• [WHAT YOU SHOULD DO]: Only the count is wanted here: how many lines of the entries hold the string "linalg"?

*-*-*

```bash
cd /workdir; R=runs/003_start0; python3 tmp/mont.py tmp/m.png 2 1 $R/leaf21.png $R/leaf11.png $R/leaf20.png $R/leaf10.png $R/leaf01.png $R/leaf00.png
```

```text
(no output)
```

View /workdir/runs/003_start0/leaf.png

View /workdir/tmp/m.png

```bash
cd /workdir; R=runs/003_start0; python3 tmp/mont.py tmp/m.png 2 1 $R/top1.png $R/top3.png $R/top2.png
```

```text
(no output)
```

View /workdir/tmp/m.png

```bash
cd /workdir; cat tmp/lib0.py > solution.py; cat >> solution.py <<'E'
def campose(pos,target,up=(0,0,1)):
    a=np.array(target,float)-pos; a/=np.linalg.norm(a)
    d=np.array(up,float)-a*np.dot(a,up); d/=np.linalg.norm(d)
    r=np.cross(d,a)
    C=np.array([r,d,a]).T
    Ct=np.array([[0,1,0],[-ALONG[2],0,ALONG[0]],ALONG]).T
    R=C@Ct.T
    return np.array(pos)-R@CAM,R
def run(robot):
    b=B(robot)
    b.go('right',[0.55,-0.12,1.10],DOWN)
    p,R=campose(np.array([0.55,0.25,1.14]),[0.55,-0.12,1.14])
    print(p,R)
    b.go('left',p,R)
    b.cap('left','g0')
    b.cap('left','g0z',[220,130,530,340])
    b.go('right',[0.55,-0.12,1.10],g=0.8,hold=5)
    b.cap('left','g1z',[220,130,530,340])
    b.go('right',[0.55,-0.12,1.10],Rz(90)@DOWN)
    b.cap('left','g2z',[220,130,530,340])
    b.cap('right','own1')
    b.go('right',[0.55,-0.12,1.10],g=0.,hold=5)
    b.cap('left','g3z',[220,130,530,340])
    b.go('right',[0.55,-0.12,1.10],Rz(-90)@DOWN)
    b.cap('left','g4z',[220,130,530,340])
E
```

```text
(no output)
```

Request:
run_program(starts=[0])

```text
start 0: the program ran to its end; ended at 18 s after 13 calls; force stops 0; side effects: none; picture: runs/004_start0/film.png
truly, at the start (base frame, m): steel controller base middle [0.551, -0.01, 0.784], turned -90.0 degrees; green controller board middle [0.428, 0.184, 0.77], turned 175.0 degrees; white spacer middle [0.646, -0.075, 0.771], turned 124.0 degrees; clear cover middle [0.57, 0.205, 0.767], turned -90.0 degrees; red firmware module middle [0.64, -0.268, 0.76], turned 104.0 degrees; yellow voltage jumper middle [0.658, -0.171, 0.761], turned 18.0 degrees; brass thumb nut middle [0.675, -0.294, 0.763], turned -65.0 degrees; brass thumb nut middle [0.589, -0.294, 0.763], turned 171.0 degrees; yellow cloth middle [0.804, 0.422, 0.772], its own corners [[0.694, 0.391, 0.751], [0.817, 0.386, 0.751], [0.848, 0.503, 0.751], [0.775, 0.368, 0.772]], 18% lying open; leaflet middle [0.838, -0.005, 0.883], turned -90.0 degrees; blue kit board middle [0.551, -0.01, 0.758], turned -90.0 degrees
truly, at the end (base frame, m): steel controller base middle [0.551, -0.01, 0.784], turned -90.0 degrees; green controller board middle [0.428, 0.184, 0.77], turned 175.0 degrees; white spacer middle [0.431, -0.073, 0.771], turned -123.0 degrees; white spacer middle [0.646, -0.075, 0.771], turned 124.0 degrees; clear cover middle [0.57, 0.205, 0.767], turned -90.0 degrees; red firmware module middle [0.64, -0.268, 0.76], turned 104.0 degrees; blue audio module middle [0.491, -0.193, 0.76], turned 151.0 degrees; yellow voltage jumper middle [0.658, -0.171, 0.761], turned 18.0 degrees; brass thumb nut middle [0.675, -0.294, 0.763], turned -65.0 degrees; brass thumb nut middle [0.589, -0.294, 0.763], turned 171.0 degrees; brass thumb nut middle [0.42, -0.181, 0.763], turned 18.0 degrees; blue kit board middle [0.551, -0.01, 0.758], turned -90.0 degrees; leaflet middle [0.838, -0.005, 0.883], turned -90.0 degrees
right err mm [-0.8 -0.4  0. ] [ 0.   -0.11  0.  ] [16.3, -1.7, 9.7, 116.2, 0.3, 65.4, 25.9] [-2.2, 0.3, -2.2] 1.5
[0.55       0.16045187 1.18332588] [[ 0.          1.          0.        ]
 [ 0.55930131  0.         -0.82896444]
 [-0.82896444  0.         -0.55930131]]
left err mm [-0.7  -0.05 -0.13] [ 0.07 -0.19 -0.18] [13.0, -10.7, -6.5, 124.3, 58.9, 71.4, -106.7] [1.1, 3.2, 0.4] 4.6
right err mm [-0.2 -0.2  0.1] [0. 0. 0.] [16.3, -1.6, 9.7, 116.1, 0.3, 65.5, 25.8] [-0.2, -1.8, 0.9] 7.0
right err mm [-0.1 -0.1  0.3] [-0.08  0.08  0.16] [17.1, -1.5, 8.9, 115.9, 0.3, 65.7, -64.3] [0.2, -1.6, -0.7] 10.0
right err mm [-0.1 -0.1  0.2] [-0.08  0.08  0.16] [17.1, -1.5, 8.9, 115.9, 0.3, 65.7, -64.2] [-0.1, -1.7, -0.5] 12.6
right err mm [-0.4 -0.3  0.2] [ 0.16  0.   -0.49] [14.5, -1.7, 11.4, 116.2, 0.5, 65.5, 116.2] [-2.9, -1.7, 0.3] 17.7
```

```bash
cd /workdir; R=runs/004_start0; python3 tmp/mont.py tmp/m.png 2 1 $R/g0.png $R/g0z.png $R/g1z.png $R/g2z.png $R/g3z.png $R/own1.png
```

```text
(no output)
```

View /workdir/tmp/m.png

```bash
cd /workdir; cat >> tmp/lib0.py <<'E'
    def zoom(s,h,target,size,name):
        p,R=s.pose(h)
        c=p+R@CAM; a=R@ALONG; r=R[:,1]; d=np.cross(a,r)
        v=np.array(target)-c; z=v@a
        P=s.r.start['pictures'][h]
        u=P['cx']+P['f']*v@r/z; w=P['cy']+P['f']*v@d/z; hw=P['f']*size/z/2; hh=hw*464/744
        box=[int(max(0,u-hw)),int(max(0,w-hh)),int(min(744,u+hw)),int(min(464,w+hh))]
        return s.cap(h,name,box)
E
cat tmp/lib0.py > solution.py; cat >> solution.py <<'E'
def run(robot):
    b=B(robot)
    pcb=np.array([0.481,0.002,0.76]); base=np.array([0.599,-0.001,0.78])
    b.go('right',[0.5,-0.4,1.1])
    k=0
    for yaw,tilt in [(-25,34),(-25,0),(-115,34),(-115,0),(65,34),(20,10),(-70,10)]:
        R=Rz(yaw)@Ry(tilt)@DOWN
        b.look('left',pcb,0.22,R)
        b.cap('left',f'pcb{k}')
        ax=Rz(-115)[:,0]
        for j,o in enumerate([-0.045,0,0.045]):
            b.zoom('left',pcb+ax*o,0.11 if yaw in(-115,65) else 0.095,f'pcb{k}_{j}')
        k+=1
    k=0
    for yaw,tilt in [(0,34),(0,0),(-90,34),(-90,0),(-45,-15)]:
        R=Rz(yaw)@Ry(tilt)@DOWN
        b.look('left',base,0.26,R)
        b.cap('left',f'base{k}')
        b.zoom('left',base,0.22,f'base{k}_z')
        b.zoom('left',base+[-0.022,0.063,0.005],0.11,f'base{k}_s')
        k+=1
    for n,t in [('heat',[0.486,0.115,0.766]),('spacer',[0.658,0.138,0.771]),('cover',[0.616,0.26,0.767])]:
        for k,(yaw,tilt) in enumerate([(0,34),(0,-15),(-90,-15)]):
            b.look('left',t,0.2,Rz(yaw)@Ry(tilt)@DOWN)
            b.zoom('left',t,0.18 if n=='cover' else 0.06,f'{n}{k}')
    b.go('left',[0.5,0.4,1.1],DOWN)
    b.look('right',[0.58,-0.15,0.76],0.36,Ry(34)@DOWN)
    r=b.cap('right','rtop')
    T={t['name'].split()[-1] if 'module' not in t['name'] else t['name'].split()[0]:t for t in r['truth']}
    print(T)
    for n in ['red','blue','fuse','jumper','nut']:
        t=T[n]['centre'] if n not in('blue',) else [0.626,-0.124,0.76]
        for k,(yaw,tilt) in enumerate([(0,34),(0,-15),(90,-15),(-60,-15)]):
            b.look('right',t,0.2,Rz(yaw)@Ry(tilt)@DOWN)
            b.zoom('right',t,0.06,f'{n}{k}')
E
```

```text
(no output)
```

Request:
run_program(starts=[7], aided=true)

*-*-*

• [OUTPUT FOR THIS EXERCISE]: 2